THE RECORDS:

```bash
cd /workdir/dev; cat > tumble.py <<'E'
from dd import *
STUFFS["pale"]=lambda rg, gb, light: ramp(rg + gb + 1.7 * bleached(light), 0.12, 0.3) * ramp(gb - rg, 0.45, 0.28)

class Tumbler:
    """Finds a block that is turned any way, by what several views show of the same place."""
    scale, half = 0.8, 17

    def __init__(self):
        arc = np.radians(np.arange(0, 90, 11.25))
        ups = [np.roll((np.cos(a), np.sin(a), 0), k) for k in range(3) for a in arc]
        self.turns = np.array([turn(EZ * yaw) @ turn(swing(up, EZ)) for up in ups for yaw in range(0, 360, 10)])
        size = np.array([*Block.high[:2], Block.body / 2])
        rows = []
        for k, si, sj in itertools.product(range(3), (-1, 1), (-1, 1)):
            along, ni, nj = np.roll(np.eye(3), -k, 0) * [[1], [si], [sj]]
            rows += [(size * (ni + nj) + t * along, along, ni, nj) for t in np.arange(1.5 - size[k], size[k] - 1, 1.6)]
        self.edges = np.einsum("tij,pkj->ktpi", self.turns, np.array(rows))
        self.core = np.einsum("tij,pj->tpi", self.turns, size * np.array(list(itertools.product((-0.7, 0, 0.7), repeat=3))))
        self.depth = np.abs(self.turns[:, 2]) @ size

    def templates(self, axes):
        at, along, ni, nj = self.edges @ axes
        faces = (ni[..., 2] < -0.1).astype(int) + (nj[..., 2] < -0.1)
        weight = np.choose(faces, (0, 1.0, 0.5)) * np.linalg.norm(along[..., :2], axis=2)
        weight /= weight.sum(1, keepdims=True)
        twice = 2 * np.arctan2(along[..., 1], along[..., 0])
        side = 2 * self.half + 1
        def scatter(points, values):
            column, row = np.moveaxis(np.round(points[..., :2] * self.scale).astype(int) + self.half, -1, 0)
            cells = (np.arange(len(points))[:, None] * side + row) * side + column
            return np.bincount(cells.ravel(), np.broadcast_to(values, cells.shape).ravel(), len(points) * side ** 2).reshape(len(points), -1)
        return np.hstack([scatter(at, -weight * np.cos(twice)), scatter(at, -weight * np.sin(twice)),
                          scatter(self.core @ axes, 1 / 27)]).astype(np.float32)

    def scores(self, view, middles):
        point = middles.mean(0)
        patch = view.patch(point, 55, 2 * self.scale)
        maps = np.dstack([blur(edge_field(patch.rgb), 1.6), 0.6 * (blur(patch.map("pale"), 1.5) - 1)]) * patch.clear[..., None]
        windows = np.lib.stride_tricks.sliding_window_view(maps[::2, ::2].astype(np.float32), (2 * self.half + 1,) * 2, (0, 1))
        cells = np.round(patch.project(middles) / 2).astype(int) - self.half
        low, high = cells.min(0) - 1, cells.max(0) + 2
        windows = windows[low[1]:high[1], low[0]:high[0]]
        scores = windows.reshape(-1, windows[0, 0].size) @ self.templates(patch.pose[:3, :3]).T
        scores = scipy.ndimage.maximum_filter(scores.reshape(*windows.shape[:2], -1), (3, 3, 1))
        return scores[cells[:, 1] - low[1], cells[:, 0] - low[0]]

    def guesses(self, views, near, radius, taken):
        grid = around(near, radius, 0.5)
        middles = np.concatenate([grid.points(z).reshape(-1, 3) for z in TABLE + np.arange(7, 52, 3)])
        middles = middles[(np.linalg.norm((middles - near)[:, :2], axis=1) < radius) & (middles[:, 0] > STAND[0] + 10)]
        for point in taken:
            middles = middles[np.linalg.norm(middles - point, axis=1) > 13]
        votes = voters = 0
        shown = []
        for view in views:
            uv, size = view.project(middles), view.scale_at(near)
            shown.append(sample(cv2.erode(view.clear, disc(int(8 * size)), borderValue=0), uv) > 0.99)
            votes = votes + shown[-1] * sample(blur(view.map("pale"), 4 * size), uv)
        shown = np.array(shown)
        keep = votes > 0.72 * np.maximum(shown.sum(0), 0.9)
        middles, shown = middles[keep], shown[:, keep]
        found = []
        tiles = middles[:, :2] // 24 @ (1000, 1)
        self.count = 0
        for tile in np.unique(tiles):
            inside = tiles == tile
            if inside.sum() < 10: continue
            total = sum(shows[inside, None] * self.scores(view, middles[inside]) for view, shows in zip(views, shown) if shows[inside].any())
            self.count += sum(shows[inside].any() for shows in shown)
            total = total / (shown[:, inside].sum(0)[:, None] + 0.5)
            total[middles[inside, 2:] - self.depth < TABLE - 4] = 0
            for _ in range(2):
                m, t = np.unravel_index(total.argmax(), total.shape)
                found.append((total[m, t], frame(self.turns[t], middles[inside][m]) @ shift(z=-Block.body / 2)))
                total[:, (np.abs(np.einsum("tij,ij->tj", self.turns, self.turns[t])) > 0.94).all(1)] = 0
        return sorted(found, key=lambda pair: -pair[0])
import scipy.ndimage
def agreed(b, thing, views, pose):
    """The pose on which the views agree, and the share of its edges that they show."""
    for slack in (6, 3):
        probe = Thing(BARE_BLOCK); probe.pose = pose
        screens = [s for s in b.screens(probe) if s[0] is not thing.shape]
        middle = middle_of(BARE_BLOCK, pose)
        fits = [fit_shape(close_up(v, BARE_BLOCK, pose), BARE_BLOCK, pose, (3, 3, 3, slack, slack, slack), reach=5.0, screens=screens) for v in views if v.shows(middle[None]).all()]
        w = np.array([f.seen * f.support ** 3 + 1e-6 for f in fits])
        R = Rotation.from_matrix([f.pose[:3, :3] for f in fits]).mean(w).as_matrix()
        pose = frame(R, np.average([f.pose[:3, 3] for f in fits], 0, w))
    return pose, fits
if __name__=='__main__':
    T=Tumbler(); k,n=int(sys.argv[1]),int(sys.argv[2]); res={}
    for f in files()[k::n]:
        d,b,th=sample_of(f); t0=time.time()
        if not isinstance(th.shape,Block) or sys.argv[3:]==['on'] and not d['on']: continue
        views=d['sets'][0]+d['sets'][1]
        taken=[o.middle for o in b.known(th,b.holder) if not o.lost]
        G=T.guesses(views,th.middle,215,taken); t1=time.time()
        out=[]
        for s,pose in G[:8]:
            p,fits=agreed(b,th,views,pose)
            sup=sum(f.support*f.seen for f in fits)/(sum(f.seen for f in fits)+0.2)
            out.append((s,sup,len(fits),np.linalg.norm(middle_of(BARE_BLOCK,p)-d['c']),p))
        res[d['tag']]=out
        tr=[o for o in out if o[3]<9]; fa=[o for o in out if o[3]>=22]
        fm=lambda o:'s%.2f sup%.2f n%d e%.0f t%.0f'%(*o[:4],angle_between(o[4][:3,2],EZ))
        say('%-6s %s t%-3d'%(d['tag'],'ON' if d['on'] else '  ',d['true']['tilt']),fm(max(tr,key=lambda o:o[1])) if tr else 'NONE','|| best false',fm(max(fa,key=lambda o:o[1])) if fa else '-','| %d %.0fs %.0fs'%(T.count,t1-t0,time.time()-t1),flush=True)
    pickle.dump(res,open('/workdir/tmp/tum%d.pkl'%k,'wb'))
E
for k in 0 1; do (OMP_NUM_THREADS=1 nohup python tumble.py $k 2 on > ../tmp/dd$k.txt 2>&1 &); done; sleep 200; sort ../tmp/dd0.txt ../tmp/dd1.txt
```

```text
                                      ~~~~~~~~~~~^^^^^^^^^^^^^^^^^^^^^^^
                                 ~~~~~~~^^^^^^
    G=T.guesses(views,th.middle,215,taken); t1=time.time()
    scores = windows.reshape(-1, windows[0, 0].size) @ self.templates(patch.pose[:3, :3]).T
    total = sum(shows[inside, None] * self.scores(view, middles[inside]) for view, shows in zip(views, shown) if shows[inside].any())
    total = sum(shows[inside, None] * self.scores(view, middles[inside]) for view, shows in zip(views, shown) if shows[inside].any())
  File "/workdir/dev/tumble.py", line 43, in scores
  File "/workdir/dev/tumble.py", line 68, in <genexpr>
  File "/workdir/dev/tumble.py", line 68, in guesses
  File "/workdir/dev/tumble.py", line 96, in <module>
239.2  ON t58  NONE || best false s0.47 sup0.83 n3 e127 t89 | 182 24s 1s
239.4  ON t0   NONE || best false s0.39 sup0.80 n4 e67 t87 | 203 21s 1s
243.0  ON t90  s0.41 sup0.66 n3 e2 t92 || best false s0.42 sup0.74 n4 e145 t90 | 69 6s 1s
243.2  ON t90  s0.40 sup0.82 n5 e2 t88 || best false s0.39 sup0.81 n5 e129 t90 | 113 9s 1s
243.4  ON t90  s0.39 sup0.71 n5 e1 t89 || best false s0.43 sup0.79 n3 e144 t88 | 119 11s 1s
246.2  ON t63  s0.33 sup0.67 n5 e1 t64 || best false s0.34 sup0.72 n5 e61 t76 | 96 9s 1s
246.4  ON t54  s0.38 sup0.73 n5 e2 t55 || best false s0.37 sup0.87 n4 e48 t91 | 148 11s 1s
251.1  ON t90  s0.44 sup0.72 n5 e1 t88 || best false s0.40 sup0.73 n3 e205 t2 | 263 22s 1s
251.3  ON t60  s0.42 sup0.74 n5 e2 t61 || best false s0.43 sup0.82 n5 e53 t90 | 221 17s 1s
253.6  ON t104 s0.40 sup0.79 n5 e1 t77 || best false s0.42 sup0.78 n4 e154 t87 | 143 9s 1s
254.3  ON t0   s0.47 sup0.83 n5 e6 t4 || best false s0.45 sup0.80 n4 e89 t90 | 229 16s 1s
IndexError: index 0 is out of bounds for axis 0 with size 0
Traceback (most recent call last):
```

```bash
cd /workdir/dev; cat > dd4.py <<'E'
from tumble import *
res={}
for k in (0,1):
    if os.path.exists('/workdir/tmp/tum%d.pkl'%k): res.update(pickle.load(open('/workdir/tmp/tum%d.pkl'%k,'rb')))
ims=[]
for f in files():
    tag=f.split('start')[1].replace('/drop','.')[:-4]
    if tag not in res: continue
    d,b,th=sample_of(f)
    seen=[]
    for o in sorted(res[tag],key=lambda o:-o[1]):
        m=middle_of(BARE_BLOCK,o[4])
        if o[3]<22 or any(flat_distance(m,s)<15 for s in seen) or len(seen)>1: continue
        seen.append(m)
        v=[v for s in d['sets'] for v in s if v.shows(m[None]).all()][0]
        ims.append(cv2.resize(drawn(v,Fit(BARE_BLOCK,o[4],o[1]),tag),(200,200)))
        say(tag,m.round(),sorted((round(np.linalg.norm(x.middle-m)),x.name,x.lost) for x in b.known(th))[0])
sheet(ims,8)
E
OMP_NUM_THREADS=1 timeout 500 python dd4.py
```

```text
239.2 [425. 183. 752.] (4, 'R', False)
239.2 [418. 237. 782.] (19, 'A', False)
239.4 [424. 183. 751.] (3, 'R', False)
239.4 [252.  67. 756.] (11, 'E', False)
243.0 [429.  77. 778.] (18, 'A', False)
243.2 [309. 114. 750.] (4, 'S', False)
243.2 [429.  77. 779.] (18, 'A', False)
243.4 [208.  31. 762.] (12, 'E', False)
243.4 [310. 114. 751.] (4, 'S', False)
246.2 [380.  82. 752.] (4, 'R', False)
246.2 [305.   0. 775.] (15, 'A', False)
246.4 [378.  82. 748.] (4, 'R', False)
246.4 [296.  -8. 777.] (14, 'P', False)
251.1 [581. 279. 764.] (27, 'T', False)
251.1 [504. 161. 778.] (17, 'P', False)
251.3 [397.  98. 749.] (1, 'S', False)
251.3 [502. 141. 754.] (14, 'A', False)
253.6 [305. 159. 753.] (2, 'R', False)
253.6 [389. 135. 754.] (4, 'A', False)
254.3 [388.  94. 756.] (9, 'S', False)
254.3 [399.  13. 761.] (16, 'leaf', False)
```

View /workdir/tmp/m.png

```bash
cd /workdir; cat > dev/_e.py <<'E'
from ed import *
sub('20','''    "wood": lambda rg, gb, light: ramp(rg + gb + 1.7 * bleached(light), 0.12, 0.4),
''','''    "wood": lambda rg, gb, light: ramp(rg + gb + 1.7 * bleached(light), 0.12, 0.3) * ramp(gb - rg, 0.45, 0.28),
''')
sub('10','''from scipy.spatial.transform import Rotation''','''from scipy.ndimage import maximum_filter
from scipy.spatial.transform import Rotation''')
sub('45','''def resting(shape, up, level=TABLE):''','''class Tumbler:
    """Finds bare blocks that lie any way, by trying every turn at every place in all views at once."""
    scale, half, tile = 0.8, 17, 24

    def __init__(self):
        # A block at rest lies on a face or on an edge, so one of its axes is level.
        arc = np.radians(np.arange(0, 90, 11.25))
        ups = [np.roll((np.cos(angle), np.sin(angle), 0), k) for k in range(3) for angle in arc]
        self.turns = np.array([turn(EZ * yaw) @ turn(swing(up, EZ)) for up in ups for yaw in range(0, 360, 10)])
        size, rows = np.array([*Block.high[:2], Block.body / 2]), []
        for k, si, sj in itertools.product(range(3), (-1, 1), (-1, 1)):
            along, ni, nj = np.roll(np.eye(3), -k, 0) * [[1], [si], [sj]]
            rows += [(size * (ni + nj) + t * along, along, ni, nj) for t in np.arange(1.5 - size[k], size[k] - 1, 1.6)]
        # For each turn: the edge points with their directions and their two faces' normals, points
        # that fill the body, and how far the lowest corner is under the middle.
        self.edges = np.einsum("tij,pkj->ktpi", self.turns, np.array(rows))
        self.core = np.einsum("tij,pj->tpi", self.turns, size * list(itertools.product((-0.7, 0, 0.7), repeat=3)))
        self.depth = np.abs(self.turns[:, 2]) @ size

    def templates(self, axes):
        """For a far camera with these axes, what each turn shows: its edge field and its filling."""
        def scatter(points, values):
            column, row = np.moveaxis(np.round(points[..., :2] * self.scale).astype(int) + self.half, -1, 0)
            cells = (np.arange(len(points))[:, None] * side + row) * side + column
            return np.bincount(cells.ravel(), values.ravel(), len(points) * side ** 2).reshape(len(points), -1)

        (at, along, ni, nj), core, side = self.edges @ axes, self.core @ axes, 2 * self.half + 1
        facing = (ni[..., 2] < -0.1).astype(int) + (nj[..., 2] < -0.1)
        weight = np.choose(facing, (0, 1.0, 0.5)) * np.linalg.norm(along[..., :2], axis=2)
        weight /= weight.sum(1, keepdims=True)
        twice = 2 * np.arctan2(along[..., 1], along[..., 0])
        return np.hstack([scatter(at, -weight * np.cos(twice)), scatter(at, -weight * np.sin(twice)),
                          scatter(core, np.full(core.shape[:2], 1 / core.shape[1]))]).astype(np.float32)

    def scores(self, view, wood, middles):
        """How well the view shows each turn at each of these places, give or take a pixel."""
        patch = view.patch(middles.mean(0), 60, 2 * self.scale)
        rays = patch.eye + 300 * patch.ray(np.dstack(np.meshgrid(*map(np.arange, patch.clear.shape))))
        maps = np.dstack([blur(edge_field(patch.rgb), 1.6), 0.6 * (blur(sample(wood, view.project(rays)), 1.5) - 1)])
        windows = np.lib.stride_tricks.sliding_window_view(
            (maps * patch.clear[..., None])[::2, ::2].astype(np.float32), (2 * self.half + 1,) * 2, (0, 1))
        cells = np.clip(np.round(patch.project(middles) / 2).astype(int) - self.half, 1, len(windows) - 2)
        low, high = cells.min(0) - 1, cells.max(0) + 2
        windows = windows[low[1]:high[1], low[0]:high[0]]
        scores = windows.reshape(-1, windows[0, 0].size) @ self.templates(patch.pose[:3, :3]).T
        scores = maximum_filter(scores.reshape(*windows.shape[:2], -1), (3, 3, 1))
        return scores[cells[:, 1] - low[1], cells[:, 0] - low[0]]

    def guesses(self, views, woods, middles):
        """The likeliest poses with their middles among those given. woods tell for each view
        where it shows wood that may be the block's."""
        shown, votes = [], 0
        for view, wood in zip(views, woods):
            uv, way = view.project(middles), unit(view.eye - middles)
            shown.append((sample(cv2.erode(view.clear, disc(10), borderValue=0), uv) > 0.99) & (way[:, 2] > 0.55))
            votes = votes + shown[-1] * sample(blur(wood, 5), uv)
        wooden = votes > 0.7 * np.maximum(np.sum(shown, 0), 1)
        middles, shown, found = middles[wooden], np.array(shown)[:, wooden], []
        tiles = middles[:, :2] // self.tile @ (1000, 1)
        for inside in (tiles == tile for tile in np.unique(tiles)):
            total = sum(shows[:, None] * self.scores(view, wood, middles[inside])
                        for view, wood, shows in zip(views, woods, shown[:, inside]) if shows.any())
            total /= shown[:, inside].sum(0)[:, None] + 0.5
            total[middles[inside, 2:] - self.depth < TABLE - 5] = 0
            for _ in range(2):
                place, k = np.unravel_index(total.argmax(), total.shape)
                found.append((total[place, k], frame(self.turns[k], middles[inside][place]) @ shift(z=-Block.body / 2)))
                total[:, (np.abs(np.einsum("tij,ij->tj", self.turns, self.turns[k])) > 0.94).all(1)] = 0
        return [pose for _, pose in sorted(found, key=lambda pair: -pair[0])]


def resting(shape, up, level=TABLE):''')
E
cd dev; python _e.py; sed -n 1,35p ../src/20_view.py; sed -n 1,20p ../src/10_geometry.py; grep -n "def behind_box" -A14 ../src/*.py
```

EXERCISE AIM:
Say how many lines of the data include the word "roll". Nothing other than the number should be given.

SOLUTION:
4